3) enfin, la dernière partie se concentrera sur la déchéance de la famille Buddenbrook dans ce monde bourgeois à partir de l’exemple de la mort du sénateur Thomas : cette mort est vraiment un signe de déchéance totale à cause des conditions dans lesquelles elle se déroule : elle part d’une rage de dent, qui met ensuite en lumière chez le dentiste une sorte de pourriture intérieure, une attaque de l’intérieur, à laquelle le dentiste ne semble pas vraiment prêt à s’attaquer (impression de renoncement, d’abandon), mort dans la rue dans des conditions presque comiques au final, vu la façon dont il tombe et meurt, images des passants qui attendent, comme au spectacle, sa chute complète avant d’aller le voir par terre : nouvel abandon : on a beau être sénateur d’une grande famille, lorsqu’on meurt dans la rue ainsi, on meut aussi seul et aussi mal que les autres … Finalement, la frontière qui avait été mise au début entre ces deux mondes s’estompe (d’ailleurs, elle est assez nette dans le texte : changement de paragraphe sans réelle transition, description versus dialogue etc.) : la mort de Thomas est comme vous le disiez comparable à celle des poissons : la déchéance peut atteindre tout le monde, y compris cette famille, dont le statut est une construction, et donc aussi fragile.

Ce point des frontières qui au final s’estompent pour montrer la déchéance de la famille peut constituer votre conclusion. L’avantage est qu’avec cette idée forte en fin de commentaire, vous montrez que vous avez réellement fait une lecture construite, personnelle et complète de l’extrait en dégageant une interprétation forte à la fin.
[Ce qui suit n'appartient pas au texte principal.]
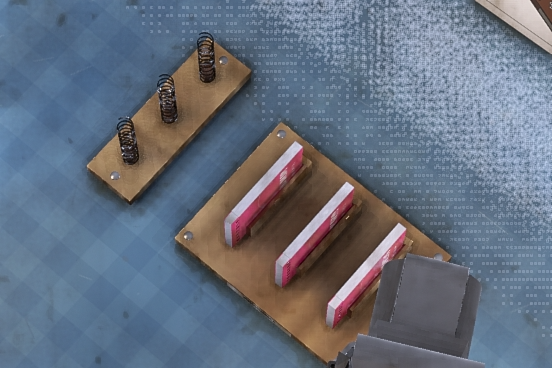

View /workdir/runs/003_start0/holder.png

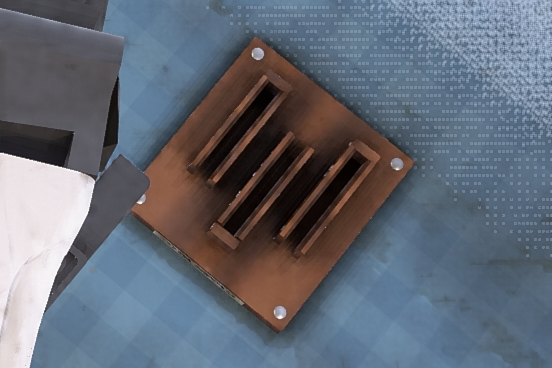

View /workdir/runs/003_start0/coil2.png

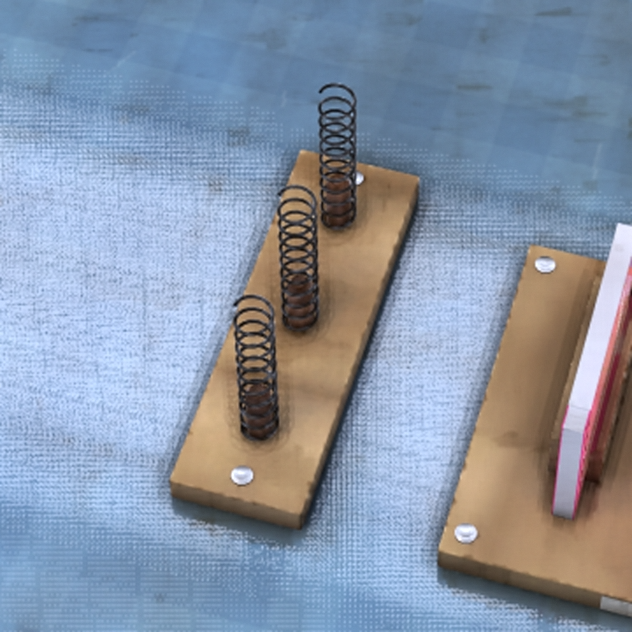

A vous ensuite d’affiner donc ce plan, de voir comment classer les idées au sein des axes, toujours en étant progressif. Et bien sûr, il reste les habituels conseils de forme que vous connaissez : soignez les transitions, l’orthographe, le style, insérez les situations dans vos phrases entre guillemets, soignez la conclusion, dernière impression du correcteur (idée finale et éventuellement ouverture sur la suite de l’½uvre : comment cette idée va se confirmer par la suite par exemple).

Ce texte est long et pas si évident à interpréter malgré la relative facilité de la langue écrite utilisée ; j’espère vous avoir aidé à voir comment on peut malgré tout déployer la méthode de l’exercice sur ce cas et construire un plan progressif, répondant aux exigences du genre. Le reste est toujours affaire bien sûr de qualité des interprétations (mais sur ce point, vous me paraissez bien parti) et de qualité stylistique.

Sur ces derniers points, je vous souhaite un bon travail de rédaction … et de très bonnes fêtes de fin d’année !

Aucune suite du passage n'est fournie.